Transistors, semiconductor electronics, and Moore’s law

The Nobel Prize in Physics 1956 was awarded jointly to William Bradford Shockley, John Bardeen, and Walter Houser Brattain “for their researches on semiconductors and their discovery of the transistor effect”. These three scientists had invented a device for which they could not find a name! It was John Robinson Pierce, their colleague at Bell Telephone Laboratories, who suggested the name ‘transistor’. Pierce says, “They’d been describing it in descriptive sentences, and a couple of really crazy ideas were put forward.” In an interview, he explains, “The way I provided the name, was to think of what the device did. And at that time, it was supposed to be the dual of the vacuum tube. The vacuum tube had transconductance, so the transistor would have ‘transresistance’. And the name should fit in with the names of other devices, such as varistor and thermistor. And… I suggested the name ‘transistor’.”

From the time that it was invented to replace vacuum tubes, the transistor has come to have a great impact on the electronics industry. In 1965, Gordon Earle Moore predicted that the number of transistors on a single chip would double every year. In the coming decades, this prediction was revised to ‘doubling every two years’ and later ‘doubling every eighteen months’.

Professor Mark Lundstrom (Senior Advisor to the President and Chief Semiconductor Officer, Don and Carol Scifres Distinguished Professor of Electrical and Computer Engineering at Purdue University) pointed out that the end of Moore’s law has been predicted many times. This is because fulfilling Moore’s law is becoming more difficult and expensive. One bottleneck is that the reduction in channel length in a transistor is limited by quantum mechanical tunnelling, which implies a limitation on the number of transistors that can be put on a single chip.

Lundstrom was delivering the ‘India-Purdue Collaborative Lecture’ on 6 April 2023 at the Indian Institute of Science, Bengaluru. This is the ninth lecture in a series of lectures in honour of Professor C N R Rao. In his talk on ‘A new era of semiconductor electronics’, Lundstrom described transistors. For most of his career, Lundstrom has focussed on studying the flow of electrons and holes in semiconductors, and it did not seem right to him that the explanations of how these devices worked were very complex.

Lundstrom’s answer to Carver Mead‘s question “How do we, as a human culture, prepare ourselves and our children for this world in which the knowledge base turns over several times within a single human lifetime?” is that some of the specialised knowledge has to be put back into the framework of common knowledge, and this is as important as the research itself; this is what Lundstrom tries to do. He says, “It is the unification and simplification of knowledge that gives us hope!”
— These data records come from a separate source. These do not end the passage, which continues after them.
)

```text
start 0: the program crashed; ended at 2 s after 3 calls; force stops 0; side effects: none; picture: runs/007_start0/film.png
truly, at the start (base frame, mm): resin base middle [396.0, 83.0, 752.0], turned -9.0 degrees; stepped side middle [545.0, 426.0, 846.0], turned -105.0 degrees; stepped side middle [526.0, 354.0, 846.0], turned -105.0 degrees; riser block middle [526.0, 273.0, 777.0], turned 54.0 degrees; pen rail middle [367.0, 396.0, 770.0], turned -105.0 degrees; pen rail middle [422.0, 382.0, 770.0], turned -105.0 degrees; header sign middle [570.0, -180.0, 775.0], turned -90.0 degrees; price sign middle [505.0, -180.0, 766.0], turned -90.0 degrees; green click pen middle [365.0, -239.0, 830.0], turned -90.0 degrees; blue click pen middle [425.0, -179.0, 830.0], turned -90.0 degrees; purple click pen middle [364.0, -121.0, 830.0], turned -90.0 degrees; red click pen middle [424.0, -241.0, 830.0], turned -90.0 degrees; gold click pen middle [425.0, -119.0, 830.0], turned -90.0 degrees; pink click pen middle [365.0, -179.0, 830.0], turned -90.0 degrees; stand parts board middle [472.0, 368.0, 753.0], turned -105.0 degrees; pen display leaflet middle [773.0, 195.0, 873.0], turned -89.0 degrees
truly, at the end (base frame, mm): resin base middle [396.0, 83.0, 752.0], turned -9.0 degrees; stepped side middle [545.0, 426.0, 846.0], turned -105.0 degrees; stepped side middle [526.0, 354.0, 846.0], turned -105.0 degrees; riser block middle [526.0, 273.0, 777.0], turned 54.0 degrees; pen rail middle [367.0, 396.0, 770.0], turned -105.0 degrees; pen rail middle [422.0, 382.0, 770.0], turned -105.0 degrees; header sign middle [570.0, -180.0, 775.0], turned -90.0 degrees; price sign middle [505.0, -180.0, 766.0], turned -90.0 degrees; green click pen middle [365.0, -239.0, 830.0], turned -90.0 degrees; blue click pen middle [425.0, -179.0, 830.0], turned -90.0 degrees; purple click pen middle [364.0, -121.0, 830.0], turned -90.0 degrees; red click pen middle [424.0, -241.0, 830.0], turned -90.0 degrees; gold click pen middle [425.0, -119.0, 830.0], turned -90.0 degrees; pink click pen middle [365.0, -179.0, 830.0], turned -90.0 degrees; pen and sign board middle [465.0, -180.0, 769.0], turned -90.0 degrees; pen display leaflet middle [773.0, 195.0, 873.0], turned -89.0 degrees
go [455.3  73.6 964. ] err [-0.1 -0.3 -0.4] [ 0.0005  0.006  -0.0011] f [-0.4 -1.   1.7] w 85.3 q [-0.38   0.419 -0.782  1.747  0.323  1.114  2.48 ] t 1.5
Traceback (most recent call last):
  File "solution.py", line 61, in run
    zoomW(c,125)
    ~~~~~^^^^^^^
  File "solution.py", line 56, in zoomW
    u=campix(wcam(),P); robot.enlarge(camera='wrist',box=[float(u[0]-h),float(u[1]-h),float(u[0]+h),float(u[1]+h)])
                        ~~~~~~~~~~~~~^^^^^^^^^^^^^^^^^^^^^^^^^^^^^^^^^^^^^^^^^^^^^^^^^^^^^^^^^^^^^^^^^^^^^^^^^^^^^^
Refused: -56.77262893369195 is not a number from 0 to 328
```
His book ‘Transistors!‘ is an attempt to explain transistors as simply as possible. In his lecture at IISc, Lundstrom explained the working of the transistor in simple terms, and then delved into the related mathematics.

According to Lundstrom, the status of semiconductor electronics today is:

  • Leading edge fabs cost about 20 billion dollars.
  • The downscaling of transistors is slowing.
  • Application-specific accelerators can achieve dramatic performance gains.
  • The design of a leading-edge chip requires large engineering teams and is costly.
  • More and more, chips are the differentiating factor in products.
  • Advancing and democratising microelectronics is the current challenge.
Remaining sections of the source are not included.